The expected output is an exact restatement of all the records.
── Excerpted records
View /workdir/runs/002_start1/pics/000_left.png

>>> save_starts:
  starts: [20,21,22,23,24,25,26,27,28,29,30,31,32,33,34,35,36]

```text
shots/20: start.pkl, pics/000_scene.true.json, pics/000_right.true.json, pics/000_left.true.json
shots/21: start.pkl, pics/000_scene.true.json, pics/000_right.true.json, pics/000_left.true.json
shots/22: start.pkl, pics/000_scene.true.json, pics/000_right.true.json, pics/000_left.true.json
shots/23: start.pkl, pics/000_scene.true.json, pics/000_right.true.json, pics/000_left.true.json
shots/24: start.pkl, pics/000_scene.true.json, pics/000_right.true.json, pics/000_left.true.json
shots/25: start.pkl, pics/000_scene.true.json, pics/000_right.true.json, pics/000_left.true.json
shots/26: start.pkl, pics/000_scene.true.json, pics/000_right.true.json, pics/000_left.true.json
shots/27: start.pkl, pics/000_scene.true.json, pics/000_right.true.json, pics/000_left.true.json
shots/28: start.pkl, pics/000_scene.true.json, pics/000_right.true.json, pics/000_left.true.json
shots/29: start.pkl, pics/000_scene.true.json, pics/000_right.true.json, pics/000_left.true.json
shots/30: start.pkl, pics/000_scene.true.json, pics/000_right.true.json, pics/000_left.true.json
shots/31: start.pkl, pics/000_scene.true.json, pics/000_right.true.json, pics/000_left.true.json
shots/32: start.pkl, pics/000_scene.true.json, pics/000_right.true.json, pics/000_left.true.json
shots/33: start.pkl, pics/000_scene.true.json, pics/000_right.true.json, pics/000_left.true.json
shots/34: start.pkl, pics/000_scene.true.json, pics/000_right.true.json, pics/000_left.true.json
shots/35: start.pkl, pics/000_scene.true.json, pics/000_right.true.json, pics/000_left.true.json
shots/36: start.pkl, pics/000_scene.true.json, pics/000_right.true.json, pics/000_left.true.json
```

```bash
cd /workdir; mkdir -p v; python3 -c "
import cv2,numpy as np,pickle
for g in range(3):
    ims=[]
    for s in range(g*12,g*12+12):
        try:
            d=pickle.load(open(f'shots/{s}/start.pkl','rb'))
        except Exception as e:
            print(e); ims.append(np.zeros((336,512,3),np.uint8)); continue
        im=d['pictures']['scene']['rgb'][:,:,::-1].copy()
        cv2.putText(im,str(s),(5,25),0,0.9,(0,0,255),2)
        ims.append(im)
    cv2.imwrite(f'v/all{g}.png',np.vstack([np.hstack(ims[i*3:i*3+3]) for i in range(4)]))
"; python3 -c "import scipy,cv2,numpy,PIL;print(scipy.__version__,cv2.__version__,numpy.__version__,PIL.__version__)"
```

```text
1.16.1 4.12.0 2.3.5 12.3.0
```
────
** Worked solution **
View /workdir/runs/002_start1/pics/000_left.png

>>> save_starts:
  starts: [20,21,22,23,24,25,26,27,28,29,30,31,32,33,34,35,36]

```text
shots/20: start.pkl, pics/000_scene.true.json, pics/000_right.true.json, pics/000_left.true.json
shots/21: start.pkl, pics/000_scene.true.json, pics/000_right.true.json, pics/000_left.true.json
shots/22: start.pkl, pics/000_scene.true.json, pics/000_right.true.json, pics/000_left.true.json
shots/23: start.pkl, pics/000_scene.true.json, pics/000_right.true.json, pics/000_left.true.json
shots/24: start.pkl, pics/000_scene.true.json, pics/000_right.true.json, pics/000_left.true.json
shots/25: start.pkl, pics/000_scene.true.json, pics/000_right.true.json, pics/000_left.true.json
shots/26: start.pkl, pics/000_scene.true.json, pics/000_right.true.json, pics/000_left.true.json
shots/27: start.pkl, pics/000_scene.true.json, pics/000_right.true.json, pics/000_left.true.json
shots/28: start.pkl, pics/000_scene.true.json, pics/000_right.true.json, pics/000_left.true.json
shots/29: start.pkl, pics/000_scene.true.json, pics/000_right.true.json, pics/000_left.true.json
shots/30: start.pkl, pics/000_scene.true.json, pics/000_right.true.json, pics/000_left.true.json
shots/31: start.pkl, pics/000_scene.true.json, pics/000_right.true.json, pics/000_left.true.json
shots/32: start.pkl, pics/000_scene.true.json, pics/000_right.true.json, pics/000_left.true.json
shots/33: start.pkl, pics/000_scene.true.json, pics/000_right.true.json, pics/000_left.true.json
shots/34: start.pkl, pics/000_scene.true.json, pics/000_right.true.json, pics/000_left.true.json
shots/35: start.pkl, pics/000_scene.true.json, pics/000_right.true.json, pics/000_left.true.json
shots/36: start.pkl, pics/000_scene.true.json, pics/000_right.true.json, pics/000_left.true.json
```

```bash
cd /workdir; mkdir -p v; python3 -c "
import cv2,numpy as np,pickle
for g in range(3):
    ims=[]
    for s in range(g*12,g*12+12):
        try:
            d=pickle.load(open(f'shots/{s}/start.pkl','rb'))
        except Exception as e:
            print(e); ims.append(np.zeros((336,512,3),np.uint8)); continue
        im=d['pictures']['scene']['rgb'][:,:,::-1].copy()
        cv2.putText(im,str(s),(5,25),0,0.9,(0,0,255),2)
        ims.append(im)
    cv2.imwrite(f'v/all{g}.png',np.vstack([np.hstack(ims[i*3:i*3+3]) for i in range(4)]))
"; python3 -c "import scipy,cv2,numpy,PIL;print(scipy.__version__,cv2.__version__,numpy.__version__,PIL.__version__)"
```

```text
1.16.1 4.12.0 2.3.5 12.3.0
```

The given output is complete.